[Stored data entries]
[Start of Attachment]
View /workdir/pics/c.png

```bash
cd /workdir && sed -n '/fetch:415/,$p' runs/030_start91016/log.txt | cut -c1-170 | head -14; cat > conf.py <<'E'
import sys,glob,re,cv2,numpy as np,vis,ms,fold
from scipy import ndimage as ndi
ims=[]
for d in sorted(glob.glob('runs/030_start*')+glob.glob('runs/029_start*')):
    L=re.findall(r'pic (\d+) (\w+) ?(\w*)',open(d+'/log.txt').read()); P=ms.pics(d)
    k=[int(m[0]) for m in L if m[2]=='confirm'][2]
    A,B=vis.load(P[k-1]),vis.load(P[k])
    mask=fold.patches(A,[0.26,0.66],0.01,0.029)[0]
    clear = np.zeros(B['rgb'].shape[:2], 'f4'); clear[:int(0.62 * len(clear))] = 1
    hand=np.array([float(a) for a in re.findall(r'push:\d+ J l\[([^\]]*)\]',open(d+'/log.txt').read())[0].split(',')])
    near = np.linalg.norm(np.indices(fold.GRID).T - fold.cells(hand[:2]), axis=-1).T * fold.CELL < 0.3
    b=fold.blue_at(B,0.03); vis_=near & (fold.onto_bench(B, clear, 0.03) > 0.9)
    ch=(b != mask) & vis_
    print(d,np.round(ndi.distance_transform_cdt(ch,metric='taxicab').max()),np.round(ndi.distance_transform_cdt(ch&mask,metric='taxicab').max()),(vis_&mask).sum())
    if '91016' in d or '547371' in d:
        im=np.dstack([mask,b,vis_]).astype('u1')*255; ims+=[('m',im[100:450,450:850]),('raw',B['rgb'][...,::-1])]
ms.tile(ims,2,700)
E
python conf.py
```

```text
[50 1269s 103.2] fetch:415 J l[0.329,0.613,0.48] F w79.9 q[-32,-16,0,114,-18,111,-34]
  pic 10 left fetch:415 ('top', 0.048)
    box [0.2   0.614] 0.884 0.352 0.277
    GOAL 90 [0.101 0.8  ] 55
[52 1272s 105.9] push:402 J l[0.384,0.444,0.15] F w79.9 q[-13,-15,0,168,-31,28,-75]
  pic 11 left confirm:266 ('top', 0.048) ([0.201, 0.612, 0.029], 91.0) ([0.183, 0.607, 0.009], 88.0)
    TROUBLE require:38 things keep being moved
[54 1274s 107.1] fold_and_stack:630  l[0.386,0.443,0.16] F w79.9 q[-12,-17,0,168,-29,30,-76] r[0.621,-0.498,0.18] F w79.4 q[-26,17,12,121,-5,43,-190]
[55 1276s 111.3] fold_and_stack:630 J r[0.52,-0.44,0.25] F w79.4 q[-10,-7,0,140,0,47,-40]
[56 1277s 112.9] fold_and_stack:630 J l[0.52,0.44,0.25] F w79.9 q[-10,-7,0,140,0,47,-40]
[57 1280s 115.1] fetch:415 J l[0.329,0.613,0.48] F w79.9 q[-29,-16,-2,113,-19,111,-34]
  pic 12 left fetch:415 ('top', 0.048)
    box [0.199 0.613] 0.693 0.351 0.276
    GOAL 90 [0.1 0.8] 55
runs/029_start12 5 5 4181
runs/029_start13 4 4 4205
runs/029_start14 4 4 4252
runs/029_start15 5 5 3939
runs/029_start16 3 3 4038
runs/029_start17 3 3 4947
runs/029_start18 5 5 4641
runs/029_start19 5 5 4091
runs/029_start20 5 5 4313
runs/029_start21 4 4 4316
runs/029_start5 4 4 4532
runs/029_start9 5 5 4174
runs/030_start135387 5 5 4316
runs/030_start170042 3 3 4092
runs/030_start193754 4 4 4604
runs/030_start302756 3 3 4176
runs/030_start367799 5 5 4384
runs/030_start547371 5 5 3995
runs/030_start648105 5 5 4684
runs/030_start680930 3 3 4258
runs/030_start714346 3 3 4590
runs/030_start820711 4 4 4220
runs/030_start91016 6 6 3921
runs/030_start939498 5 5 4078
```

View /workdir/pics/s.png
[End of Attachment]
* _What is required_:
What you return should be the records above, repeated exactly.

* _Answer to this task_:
View /workdir/pics/c.png

```bash
cd /workdir && sed -n '/fetch:415/,$p' runs/030_start91016/log.txt | cut -c1-170 | head -14; cat > conf.py <<'E'
import sys,glob,re,cv2,numpy as np,vis,ms,fold
from scipy import ndimage as ndi
ims=[]
for d in sorted(glob.glob('runs/030_start*')+glob.glob('runs/029_start*')):
    L=re.findall(r'pic (\d+) (\w+) ?(\w*)',open(d+'/log.txt').read()); P=ms.pics(d)
    k=[int(m[0]) for m in L if m[2]=='confirm'][2]
    A,B=vis.load(P[k-1]),vis.load(P[k])
    mask=fold.patches(A,[0.26,0.66],0.01,0.029)[0]
    clear = np.zeros(B['rgb'].shape[:2], 'f4'); clear[:int(0.62 * len(clear))] = 1
    hand=np.array([float(a) for a in re.findall(r'push:\d+ J l\[([^\]]*)\]',open(d+'/log.txt').read())[0].split(',')])
    near = np.linalg.norm(np.indices(fold.GRID).T - fold.cells(hand[:2]), axis=-1).T * fold.CELL < 0.3
    b=fold.blue_at(B,0.03); vis_=near & (fold.onto_bench(B, clear, 0.03) > 0.9)
    ch=(b != mask) & vis_
    print(d,np.round(ndi.distance_transform_cdt(ch,metric='taxicab').max()),np.round(ndi.distance_transform_cdt(ch&mask,metric='taxicab').max()),(vis_&mask).sum())
    if '91016' in d or '547371' in d:
        im=np.dstack([mask,b,vis_]).astype('u1')*255; ims+=[('m',im[100:450,450:850]),('raw',B['rgb'][...,::-1])]
ms.tile(ims,2,700)
E
python conf.py
```

```text
[50 1269s 103.2] fetch:415 J l[0.329,0.613,0.48] F w79.9 q[-32,-16,0,114,-18,111,-34]
  pic 10 left fetch:415 ('top', 0.048)
    box [0.2   0.614] 0.884 0.352 0.277
    GOAL 90 [0.101 0.8  ] 55
[52 1272s 105.9] push:402 J l[0.384,0.444,0.15] F w79.9 q[-13,-15,0,168,-31,28,-75]
  pic 11 left confirm:266 ('top', 0.048) ([0.201, 0.612, 0.029], 91.0) ([0.183, 0.607, 0.009], 88.0)
    TROUBLE require:38 things keep being moved
[54 1274s 107.1] fold_and_stack:630  l[0.386,0.443,0.16] F w79.9 q[-12,-17,0,168,-29,30,-76] r[0.621,-0.498,0.18] F w79.4 q[-26,17,12,121,-5,43,-190]
[55 1276s 111.3] fold_and_stack:630 J r[0.52,-0.44,0.25] F w79.4 q[-10,-7,0,140,0,47,-40]
[56 1277s 112.9] fold_and_stack:630 J l[0.52,0.44,0.25] F w79.9 q[-10,-7,0,140,0,47,-40]
[57 1280s 115.1] fetch:415 J l[0.329,0.613,0.48] F w79.9 q[-29,-16,-2,113,-19,111,-34]
  pic 12 left fetch:415 ('top', 0.048)
    box [0.199 0.613] 0.693 0.351 0.276
    GOAL 90 [0.1 0.8] 55
runs/029_start12 5 5 4181
runs/029_start13 4 4 4205
runs/029_start14 4 4 4252
runs/029_start15 5 5 3939
runs/029_start16 3 3 4038
runs/029_start17 3 3 4947
runs/029_start18 5 5 4641
runs/029_start19 5 5 4091
runs/029_start20 5 5 4313
runs/029_start21 4 4 4316
runs/029_start5 4 4 4532
runs/029_start9 5 5 4174
runs/030_start135387 5 5 4316
runs/030_start170042 3 3 4092
runs/030_start193754 4 4 4604
runs/030_start302756 3 3 4176
runs/030_start367799 5 5 4384
runs/030_start547371 5 5 3995
runs/030_start648105 5 5 4684
runs/030_start680930 3 3 4258
runs/030_start714346 3 3 4590
runs/030_start820711 4 4 4220
runs/030_start91016 6 6 3921
runs/030_start939498 5 5 4078
```

View /workdir/pics/s.png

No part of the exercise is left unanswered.